Stop al Trattato commerciale UE-Canada. Il CETA seguirà un iter più lungo

(Teleborsa) – Non solo il TTIP.

Anche il cosiddetto CETA, l’accordo commerciale fra Unione Europea e Canada, è a rischio. Lo ha affermato il Ministro dello Sviluppo economico Carlo Calenda, mostrandosi piuttosto seccato dalla decisione dell’UE di adottare un iter più lungo, dopo la contrarierà espressa da altri governi europei. 
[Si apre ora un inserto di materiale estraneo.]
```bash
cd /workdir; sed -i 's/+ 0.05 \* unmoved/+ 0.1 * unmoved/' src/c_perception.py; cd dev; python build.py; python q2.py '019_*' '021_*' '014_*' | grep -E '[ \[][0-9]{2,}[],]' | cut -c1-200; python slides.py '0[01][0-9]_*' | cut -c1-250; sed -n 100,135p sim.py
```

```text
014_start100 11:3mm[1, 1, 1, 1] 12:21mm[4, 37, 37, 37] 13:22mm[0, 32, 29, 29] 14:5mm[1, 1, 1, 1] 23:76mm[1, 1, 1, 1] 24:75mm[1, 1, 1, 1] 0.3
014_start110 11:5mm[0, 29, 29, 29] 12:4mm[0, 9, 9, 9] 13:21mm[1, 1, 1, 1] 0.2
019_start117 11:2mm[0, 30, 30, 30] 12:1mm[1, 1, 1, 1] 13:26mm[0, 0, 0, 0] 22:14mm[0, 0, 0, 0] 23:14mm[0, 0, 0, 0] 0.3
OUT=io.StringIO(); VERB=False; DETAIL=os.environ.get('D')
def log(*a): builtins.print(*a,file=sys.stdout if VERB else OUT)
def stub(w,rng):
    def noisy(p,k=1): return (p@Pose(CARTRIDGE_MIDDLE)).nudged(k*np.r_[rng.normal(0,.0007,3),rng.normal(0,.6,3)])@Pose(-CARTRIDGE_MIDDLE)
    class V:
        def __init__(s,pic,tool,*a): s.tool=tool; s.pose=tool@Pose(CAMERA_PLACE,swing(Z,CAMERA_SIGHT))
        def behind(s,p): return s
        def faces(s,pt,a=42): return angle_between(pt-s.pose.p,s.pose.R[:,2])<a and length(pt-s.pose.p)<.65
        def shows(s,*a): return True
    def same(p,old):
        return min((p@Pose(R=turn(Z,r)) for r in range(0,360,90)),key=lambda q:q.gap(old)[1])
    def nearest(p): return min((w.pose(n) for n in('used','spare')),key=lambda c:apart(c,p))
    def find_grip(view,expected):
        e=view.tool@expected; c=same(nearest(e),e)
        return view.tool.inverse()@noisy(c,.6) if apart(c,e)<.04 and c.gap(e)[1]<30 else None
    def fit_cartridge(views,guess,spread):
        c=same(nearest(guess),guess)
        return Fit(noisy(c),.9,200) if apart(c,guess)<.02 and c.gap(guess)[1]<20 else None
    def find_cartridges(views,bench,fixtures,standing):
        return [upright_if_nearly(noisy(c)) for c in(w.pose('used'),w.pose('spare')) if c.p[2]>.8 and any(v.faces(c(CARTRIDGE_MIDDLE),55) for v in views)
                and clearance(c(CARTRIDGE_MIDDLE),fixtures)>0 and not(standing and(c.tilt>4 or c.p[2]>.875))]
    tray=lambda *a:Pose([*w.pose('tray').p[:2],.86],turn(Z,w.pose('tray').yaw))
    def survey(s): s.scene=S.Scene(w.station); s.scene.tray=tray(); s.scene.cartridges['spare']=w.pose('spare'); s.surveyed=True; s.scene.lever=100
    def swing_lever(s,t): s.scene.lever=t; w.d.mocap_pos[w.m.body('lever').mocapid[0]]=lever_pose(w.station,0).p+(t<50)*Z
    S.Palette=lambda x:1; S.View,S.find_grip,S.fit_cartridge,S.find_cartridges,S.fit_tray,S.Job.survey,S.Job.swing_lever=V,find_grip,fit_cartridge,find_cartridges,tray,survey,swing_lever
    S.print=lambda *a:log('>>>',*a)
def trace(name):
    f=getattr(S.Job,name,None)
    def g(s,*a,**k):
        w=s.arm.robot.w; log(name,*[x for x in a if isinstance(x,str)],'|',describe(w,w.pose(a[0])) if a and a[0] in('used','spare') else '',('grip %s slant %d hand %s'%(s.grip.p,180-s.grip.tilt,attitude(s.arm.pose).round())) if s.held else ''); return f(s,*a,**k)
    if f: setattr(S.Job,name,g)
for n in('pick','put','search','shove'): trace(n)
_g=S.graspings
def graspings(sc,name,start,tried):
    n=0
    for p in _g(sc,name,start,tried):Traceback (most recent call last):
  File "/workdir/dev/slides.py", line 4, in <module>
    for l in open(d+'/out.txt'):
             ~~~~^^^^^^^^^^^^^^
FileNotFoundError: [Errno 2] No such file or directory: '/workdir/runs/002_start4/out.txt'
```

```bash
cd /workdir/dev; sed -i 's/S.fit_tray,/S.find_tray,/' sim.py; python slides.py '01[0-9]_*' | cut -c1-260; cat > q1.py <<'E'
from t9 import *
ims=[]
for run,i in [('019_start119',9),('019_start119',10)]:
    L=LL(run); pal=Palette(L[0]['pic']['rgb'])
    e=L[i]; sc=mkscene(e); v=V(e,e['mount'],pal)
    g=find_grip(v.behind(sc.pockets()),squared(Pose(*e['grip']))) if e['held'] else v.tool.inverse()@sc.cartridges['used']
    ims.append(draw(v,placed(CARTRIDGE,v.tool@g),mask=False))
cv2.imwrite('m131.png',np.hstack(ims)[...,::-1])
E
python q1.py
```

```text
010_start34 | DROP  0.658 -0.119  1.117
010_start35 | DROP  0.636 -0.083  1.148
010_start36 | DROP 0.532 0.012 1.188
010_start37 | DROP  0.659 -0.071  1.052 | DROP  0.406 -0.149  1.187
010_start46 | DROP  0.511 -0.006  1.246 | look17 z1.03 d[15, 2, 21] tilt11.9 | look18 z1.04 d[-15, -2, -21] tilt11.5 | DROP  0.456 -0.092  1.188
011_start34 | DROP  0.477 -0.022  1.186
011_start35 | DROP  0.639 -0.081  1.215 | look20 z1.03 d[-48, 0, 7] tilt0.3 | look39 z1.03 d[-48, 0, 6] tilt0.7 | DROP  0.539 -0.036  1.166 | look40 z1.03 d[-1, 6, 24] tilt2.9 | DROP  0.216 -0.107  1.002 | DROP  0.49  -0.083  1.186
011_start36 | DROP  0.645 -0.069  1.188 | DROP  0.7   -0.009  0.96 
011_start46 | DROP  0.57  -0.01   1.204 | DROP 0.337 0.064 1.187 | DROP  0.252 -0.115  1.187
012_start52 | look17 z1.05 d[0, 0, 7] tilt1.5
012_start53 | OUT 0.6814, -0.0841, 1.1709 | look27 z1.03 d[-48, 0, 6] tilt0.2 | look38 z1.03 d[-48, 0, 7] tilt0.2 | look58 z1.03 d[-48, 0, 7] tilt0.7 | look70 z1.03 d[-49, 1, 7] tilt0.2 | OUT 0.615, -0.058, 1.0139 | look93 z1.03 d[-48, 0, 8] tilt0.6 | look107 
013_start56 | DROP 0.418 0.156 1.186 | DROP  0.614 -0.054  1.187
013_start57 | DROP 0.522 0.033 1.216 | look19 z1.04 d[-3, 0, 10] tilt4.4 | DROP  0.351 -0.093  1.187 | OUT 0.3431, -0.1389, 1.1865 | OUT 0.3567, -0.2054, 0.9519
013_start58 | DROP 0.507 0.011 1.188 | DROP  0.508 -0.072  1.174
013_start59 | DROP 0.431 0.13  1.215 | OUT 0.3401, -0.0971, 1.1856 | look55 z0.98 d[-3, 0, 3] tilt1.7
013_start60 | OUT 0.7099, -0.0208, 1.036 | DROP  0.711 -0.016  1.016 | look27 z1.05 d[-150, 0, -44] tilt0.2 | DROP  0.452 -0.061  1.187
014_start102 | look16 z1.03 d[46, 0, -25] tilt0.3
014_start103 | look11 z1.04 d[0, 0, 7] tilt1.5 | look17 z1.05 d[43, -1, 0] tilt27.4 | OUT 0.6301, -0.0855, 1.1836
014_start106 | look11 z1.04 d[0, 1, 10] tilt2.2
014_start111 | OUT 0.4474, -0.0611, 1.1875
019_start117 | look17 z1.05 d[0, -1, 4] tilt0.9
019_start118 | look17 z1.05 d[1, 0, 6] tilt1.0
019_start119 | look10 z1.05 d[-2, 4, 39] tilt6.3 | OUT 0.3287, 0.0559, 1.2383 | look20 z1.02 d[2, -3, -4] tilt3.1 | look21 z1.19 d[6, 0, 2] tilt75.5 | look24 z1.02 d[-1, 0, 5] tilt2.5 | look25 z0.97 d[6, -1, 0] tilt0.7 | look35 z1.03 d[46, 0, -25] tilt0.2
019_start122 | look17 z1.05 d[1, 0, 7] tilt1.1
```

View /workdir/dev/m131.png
Il governo italiano, infatti, era fra i pochi a spingere per far approvare questo accordo direttamente dalla Commissione europea, inaugurando una insolita “corsia preferenziale”, che rischiava di sottrarre sovranità agli Stati membri. Un pericolo che gli altri Stati europei, in primis Germania e Francia, non si sono sentiti di assumere, a differenza del Governo Renzi, che spingeva invece per una rapida conclusione, motivandola con i vantaggi commerciali che avrebbe portato all’Italia. 

La proposta di riservare questa materia esclusivamente all’UE con la formula “EU-only” era stata lanciata dal Presidente della Commissione europea Jean Claude Juncker, nel corso del vertice dei capi di stato il 28 giugno scorso, alimentando aspre critiche da parte di alcuni governi europei, contrari a cedere sovranità. Nel caso di competenza esclusiva dell’UE l’iter sarebbe stato accelerato e sarebbe bastata l’approvazione a maggioranza dell’Europarlamento per giungere a controfirmare l’accordo in tempo per la visita del Premier canadese, Justin Trudeau, in calendario a ottobre.

Bruxelles invece ha deciso ieri per una sorta di competenza mista, stabilendo che la ratifica dovrà passare per i Parlamenti nazionali. Una decisione che è stata presa – secondo quanto riferito dalla commissaria al commercio Cecilia Malmstroem – proprio per tenere in considerazione il no di Parigi e Berlino e di altri stati europei (Romania, Bulgaria e Austria). 

“La decisione, senza precedenti, della Commissione Europea di portare in approvazione l’accordo con il Canada come accordo misto e pertanto sottoporlo alla ratifica di circa 38 assemblee parlamentari degli Stati Membri – ha commentato Calenda – rappresenta un ulteriore danno alla costruzione europea e un decisivo passo verso lo stallo della politica commerciale dell’Unione”.

Anche l’industria alimentare italiana però ha sposato la posizione del Ministro Calenda. Federalimentare ha sottolineato infatti che la mancata approvazione del CETA è un “grave danno per la tutela delle eccellenze agroalimentari italiane”. 

Perché l’accordo UE-Canada è un’arma a doppio taglio? In realtà, l’accordo prevede l’abbattimento del 98% delle tariffe e secondo gli esperti dovrebbe incrementare gli scambi commerciali fra le due aree del 20%. Un accordo molto simile al Nafta, che prevede la libera circolazione di beni e servizi, ma non anche delle persone. Questo trattato però è stato definito anche il fratello minore” del TTIP, perché come quest’ultimo pone delle limitazioni alla tutela di origine protetta (DOP) ed alle Indicazioni Geografiche Tipiche (IGP). Il trattato riconoscerà solo 173 prodotti europei registrati su un totale di quasi 1.500 e, per l’Italia, solo 41 prodotti protetti contro i 275 registrati a livello europeo (fra questi mancano i pomodori Pachino e diverse categorie di mozzarella diverse dalla bufala campana).